Ф. Меринг писал в 1907 г.: «Путь, которым шел Маркс от „Коммунистического манифеста“ к „Капиталу“, для нас совершенно ясен, между тем как первая большая полоса его жизни, именно период, когда он из преданного ученика Гегеля[13] стал автором „Коммунистического манифеста“, слишком долго была покрыта мраком, да и теперь еще не легко поддается обзору»[14]. Напряженный десятилетний труд Маркса и Энгельса, итогом которого и явился «Манифест Коммунистической партии», был скрыт от взоров людей 70 – 80-х годов. Этот исторический документ оказывался как бы выпущенным из пистолета – создавалось впечатление, будто он представляет собой продукт произвольных спекуляций очередных исправителей мира.
Таким образом от большинства из представителей первого поколения учеников Маркса и Энгельса в Германии оказалась скрытой методологическая сторона марксизма, его философское содержание.
Опасность этого положения заключалась, конечно, не в академической неполноте сведений, а в неполноте усвоения коренных принципов научного мировоззрения, основы которых были заложены именно в период, непосредственно предшествовавший созданию «Манифеста Коммунистической партии». Не имея за плечами той школы действительной философской борьбы, которую Маркс и Энгельс прошли в процессе создания научного мировоззрения и даже не зная истории этой борьбы, Бернштейн, Каутский и другие лидеры немецкой социал-демократии не уяснили существо марксового метода, не поняли, что Маркс и Энгельс осуществили революцию в философии и создали качественно новый, высший тип философии – диалектический материализм; от них вообще остался скрытым тот факт, что составными частями марксизма являются не только экономическое и политическое, но и философское учение.
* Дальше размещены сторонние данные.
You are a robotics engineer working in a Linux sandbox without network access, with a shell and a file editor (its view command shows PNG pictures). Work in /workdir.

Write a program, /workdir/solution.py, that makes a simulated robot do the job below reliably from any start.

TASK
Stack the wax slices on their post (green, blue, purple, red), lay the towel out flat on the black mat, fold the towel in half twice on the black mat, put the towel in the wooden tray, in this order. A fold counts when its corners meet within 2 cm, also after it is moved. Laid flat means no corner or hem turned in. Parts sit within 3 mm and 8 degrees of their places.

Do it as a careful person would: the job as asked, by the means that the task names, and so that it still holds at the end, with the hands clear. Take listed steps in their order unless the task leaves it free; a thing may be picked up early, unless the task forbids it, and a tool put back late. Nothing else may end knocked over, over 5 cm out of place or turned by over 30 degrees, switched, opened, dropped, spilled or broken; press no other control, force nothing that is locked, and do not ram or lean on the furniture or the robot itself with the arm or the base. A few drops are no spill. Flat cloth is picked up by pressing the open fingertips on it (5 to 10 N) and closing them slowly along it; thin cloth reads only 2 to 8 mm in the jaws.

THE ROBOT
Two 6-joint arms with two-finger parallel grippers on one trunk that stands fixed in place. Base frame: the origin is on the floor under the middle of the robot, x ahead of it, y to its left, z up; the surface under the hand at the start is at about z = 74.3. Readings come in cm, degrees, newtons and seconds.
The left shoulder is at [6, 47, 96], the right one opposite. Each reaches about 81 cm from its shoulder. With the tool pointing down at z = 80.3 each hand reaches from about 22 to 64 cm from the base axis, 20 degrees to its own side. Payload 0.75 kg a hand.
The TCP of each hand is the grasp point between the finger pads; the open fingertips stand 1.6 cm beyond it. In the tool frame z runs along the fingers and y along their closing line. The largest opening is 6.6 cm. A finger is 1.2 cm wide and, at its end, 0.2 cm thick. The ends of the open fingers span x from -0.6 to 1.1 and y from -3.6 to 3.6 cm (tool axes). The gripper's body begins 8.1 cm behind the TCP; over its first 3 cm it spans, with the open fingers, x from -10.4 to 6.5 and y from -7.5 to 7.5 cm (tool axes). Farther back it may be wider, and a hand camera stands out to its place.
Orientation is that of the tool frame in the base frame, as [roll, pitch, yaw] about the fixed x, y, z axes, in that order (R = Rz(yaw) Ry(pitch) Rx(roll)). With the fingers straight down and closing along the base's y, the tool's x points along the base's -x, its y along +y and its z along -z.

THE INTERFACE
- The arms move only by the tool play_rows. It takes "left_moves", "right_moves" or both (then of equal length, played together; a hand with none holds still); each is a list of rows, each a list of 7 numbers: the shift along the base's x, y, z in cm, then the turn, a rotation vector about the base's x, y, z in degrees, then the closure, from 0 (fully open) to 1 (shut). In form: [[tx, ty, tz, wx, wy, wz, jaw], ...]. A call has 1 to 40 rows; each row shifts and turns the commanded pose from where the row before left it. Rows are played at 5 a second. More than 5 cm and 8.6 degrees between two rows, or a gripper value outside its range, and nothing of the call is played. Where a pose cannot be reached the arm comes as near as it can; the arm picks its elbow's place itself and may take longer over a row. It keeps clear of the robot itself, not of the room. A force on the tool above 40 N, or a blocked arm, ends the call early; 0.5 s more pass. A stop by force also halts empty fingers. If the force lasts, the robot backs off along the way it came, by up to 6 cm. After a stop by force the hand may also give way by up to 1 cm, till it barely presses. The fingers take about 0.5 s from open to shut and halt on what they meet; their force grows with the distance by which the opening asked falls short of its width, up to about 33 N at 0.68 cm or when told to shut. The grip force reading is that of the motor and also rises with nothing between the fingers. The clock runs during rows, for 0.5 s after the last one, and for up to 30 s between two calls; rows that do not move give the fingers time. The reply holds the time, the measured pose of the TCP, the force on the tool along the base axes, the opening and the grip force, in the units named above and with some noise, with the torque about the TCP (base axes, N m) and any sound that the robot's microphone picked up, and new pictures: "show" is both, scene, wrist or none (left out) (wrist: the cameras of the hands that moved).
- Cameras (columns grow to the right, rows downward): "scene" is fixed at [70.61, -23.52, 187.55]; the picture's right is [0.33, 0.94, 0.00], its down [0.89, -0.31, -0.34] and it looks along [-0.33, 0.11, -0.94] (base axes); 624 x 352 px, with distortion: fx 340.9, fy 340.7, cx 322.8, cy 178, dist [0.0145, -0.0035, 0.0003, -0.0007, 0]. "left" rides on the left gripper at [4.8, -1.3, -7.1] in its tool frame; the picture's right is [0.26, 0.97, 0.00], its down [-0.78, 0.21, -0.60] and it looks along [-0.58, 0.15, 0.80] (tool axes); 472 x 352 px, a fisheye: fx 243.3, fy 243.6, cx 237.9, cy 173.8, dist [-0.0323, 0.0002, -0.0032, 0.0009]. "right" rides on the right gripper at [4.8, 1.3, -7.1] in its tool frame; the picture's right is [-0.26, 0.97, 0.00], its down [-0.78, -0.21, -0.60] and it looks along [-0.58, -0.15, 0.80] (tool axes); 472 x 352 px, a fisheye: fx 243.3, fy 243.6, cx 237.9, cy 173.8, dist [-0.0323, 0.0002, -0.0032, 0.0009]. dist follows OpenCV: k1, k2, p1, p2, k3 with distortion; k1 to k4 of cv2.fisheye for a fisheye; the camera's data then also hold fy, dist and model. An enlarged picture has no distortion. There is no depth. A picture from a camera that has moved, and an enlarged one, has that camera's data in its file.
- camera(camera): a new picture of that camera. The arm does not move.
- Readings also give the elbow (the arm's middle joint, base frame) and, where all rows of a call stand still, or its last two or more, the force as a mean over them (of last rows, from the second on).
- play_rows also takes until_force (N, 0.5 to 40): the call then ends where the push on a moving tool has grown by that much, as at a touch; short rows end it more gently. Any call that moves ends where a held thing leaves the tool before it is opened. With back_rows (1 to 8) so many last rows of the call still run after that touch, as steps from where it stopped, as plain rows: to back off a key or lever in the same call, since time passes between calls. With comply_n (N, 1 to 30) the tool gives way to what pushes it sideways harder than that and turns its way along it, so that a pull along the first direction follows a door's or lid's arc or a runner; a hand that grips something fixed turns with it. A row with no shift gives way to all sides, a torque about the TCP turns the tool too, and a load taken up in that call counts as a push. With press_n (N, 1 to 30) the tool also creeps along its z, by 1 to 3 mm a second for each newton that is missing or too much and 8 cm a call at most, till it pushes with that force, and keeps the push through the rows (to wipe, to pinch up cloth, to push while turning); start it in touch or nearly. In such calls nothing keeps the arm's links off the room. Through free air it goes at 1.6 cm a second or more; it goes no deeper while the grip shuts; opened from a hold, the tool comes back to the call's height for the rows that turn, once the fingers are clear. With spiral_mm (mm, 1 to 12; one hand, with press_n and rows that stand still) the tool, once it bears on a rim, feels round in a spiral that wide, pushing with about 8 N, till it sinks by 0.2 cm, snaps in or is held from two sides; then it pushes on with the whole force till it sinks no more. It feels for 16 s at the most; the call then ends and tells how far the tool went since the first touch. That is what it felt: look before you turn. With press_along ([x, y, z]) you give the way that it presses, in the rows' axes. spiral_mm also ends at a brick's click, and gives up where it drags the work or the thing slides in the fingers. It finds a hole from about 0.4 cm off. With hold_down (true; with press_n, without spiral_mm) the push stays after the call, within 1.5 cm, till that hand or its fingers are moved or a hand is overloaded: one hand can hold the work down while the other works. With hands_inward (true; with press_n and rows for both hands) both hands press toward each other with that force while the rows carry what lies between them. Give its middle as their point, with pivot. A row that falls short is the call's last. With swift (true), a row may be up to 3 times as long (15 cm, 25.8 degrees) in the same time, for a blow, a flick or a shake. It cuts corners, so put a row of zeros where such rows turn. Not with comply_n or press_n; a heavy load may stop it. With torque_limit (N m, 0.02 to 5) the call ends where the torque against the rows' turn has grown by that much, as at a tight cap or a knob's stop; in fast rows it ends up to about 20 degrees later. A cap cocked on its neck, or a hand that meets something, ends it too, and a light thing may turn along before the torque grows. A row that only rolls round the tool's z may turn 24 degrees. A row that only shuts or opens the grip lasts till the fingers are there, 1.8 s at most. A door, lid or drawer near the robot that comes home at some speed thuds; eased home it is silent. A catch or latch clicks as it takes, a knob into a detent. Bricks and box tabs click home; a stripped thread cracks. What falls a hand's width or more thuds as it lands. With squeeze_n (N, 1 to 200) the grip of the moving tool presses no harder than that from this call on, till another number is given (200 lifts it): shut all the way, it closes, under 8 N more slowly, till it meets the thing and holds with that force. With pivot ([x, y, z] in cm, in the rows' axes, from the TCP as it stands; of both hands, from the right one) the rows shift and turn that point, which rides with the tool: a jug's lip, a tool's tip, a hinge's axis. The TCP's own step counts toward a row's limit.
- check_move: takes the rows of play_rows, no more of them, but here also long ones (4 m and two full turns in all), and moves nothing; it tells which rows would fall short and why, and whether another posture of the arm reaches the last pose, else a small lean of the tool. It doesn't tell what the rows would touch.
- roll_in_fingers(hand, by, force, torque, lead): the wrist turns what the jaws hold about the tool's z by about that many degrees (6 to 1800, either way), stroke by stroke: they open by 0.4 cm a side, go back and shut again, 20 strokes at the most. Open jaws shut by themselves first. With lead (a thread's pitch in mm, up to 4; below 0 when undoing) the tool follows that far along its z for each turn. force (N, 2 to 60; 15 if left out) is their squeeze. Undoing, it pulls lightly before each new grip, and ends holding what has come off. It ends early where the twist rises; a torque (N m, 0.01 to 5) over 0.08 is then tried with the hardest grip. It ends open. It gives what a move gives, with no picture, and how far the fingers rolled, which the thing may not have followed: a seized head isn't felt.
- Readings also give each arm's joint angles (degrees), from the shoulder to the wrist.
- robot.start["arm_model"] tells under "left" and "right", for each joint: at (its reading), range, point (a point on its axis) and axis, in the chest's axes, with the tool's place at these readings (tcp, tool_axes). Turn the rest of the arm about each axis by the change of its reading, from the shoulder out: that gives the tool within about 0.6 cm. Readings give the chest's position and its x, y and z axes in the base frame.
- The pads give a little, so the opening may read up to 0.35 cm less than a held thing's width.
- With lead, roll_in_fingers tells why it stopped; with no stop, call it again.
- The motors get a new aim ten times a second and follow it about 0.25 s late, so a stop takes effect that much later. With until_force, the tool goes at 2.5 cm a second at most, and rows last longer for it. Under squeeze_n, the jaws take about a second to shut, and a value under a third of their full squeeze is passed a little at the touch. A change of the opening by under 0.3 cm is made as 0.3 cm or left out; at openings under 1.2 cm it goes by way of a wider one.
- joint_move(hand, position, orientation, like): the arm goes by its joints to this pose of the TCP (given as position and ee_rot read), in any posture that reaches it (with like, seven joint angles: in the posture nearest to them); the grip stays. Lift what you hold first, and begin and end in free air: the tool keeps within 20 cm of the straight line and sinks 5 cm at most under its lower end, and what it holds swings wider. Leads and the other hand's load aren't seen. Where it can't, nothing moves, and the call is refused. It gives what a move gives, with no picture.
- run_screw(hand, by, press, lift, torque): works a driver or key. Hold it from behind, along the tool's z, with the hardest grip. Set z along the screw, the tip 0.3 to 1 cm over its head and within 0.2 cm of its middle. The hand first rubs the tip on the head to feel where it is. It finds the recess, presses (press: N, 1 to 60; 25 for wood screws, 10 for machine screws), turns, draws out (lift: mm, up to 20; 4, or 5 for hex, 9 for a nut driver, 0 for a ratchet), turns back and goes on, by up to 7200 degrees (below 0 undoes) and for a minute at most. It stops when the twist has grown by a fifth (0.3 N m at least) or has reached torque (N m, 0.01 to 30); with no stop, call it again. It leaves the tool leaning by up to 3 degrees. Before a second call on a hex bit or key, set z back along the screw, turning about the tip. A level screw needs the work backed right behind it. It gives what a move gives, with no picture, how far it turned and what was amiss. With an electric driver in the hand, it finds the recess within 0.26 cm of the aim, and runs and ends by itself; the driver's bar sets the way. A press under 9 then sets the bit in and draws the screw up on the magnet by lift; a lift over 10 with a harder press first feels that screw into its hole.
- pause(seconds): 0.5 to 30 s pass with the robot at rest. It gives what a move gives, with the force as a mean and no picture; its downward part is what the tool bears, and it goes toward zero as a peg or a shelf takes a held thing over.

Неполное, одностороннее восприятие ими марксизма как только политического и экономического учения приходило во все большее несоответствие с логикой классовой борьбы, с потребностью во всесторонней разработке марксизма и в том числе – материалистической диалектики. Особенно резкий характер приобрело это несоответствие на рубеже XIX – XX вв., когда началась новая, монополистическая стадия в развитии капитализма, а с ней и новый исторический этап в развитии марксизма, поставивший успехи политической борьбы марксистских партий в тесную зависимость от дальнейшего развития диалектико-материалистического метода.
Оказавшись безоружными перед лицом новых задач, выдвинутых логикой классовой борьбы, лидеры немецкой социал-демократии начали капитулировать перед буржуазной идеологией и прежде всего – перед идеалистической философией. В результате этой капитуляции «диалектический материализм был объявлен личным делом Маркса и Энгельса, частным делом каждого социал-демократа»[15].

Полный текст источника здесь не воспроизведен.